Comparison of protocols to generate induced pluripotent stem cell-derived cardiomyocytes and validation of a RNA-seq dataset in in vivo models of arrhythmogenic cardiomyopathy.

Arrhythmogenic cardiomyopathy (ACM) is a rare genetic disease, characterized by ventricular arrhythmias and myocardial fibrofatty replacement. Mechanisms underling its pathogenesis are still unknown, however, useful novel insights can arise integrating human in vitro and murine in vivo models. In this context, reproducibility and comparability of the data are crucial. Human induced pluripotent stem cell (hiPSCs) technology is a valuable source for in vitro models preserving the patient-specific background. In the first part of this thesis, two protocols for differentiation into hiPSC-derived cardiomyocytes were compared, providing information regarding their robustness, and guiding the choice of which to use.

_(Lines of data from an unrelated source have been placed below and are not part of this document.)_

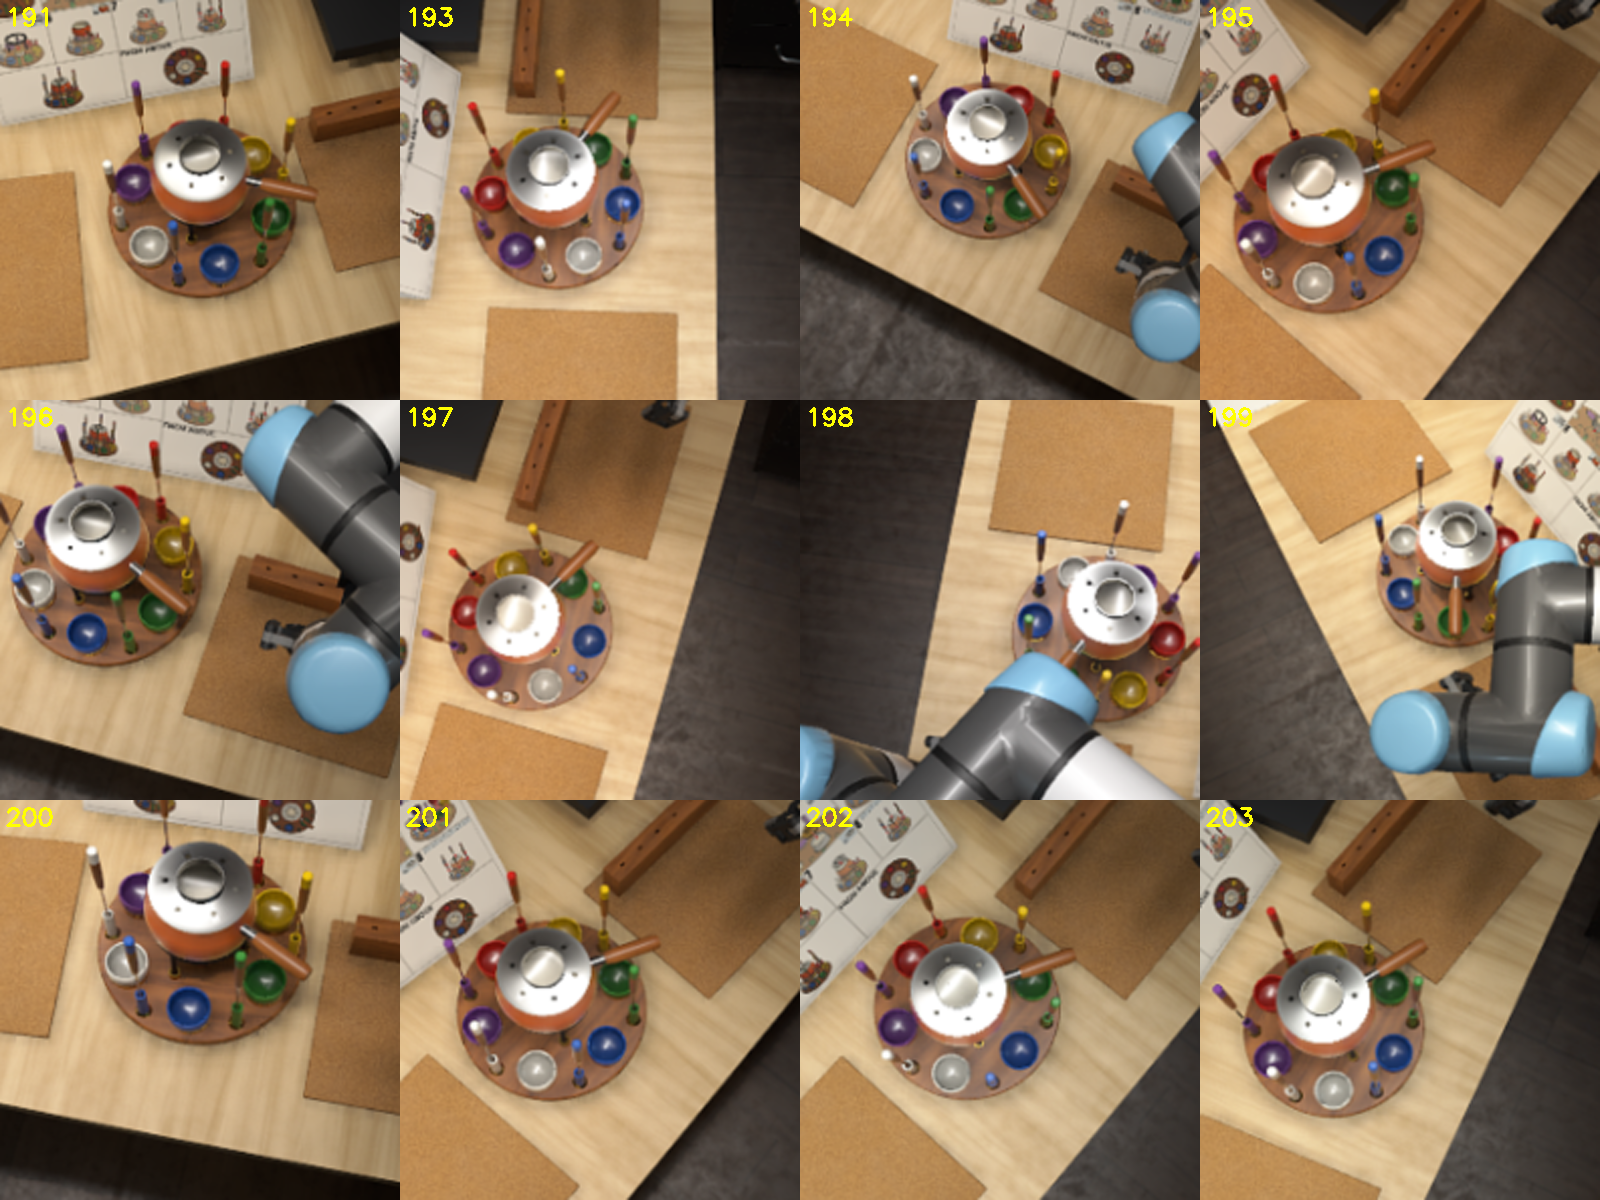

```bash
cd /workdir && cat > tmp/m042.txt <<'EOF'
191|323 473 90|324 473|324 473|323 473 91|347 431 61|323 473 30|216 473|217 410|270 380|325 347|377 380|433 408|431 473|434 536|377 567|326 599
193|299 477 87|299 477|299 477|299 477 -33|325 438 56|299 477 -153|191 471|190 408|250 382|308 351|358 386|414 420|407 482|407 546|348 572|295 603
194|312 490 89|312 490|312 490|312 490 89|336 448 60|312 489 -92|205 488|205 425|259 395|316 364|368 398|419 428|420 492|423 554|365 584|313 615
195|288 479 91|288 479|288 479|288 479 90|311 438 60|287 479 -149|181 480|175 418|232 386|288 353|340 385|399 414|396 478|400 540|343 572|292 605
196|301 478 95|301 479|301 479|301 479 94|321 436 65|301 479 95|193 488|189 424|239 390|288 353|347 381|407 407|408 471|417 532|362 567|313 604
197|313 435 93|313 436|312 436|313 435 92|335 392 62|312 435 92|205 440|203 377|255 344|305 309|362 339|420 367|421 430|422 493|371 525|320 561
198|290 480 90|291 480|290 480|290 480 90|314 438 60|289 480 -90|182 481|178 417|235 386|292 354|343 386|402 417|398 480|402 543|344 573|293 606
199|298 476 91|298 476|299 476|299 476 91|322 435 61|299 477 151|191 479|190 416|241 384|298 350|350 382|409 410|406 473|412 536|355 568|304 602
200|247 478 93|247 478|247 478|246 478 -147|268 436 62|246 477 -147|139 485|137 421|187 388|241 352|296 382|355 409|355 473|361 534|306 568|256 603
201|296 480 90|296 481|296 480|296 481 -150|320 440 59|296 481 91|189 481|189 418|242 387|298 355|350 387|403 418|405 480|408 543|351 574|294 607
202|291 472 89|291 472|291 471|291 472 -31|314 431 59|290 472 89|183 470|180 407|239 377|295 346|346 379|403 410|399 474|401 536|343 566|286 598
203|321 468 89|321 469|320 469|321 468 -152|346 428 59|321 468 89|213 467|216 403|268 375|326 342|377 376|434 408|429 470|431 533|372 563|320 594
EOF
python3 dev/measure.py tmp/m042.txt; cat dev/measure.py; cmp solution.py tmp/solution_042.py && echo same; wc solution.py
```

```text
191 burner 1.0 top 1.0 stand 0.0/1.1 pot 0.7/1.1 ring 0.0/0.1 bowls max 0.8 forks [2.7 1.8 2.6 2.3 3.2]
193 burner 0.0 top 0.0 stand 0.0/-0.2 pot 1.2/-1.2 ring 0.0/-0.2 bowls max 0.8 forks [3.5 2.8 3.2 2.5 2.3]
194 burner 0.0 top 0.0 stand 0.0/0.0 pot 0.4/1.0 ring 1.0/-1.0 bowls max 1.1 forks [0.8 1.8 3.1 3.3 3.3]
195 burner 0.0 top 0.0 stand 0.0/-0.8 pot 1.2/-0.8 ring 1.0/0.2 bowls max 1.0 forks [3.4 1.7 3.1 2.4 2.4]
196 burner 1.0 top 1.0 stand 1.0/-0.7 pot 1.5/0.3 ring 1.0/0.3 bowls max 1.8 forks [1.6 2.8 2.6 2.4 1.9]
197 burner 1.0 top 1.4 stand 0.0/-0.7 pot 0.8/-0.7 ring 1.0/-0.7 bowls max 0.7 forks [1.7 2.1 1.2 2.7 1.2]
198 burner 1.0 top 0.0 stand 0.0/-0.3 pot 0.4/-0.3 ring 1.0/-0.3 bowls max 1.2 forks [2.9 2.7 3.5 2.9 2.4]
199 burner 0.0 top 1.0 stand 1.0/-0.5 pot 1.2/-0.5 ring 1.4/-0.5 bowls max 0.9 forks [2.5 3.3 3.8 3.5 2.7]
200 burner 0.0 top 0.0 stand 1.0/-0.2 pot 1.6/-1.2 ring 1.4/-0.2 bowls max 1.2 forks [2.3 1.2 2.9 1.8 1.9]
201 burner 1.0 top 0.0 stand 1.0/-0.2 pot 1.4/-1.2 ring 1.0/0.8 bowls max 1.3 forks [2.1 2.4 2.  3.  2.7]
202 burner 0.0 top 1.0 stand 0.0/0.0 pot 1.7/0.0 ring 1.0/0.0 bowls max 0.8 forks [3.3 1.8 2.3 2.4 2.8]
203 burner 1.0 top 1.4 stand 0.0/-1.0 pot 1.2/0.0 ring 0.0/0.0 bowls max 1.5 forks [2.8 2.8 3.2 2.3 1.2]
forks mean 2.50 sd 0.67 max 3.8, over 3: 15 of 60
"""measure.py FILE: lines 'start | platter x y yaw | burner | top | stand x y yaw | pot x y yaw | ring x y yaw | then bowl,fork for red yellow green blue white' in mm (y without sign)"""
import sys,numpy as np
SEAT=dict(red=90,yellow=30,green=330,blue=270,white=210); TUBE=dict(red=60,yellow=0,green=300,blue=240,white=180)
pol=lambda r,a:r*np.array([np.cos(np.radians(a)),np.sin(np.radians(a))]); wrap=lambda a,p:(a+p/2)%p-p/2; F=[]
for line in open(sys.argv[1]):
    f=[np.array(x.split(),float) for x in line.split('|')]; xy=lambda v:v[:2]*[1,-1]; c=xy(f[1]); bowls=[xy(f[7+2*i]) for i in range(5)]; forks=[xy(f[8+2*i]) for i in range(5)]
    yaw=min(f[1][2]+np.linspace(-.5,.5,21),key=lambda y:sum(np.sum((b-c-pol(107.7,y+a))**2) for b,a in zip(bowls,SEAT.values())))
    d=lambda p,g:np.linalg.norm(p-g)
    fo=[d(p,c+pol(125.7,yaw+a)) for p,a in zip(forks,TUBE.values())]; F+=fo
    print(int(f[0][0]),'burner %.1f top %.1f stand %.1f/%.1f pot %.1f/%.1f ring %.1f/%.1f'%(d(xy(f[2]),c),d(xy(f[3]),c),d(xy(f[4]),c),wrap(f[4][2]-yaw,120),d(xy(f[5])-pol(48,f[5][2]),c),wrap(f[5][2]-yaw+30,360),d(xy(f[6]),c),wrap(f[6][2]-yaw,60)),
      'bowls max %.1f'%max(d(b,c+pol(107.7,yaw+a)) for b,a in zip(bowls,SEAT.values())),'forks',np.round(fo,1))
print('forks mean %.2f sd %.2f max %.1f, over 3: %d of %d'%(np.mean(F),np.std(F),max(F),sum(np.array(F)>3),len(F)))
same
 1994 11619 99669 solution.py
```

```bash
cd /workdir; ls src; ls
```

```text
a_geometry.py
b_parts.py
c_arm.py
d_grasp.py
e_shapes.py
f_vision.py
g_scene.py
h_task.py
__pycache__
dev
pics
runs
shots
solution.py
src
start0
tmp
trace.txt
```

The results showed validity for both, with higher beating properties for the protocol previously used by our group than for the protocol used in Goettingen Medical Centre. The second part of this thesis aimed gaining new insights in ACM pathogenesis through an RNA-seq dataset validation from mouse heart samples carrying the p.Q563* DSG2 mutation associated with ACM. Despite only 3 of the 27 analysed genes were validated (Dsg2, Des, Tmem88), differences between three- and six- month-old mice were detected in mitochondria, apoptosis and MAPK pathway related genes, suggesting possible changes underlining pathogenesis temporal evolution, that could be further investigated in the future.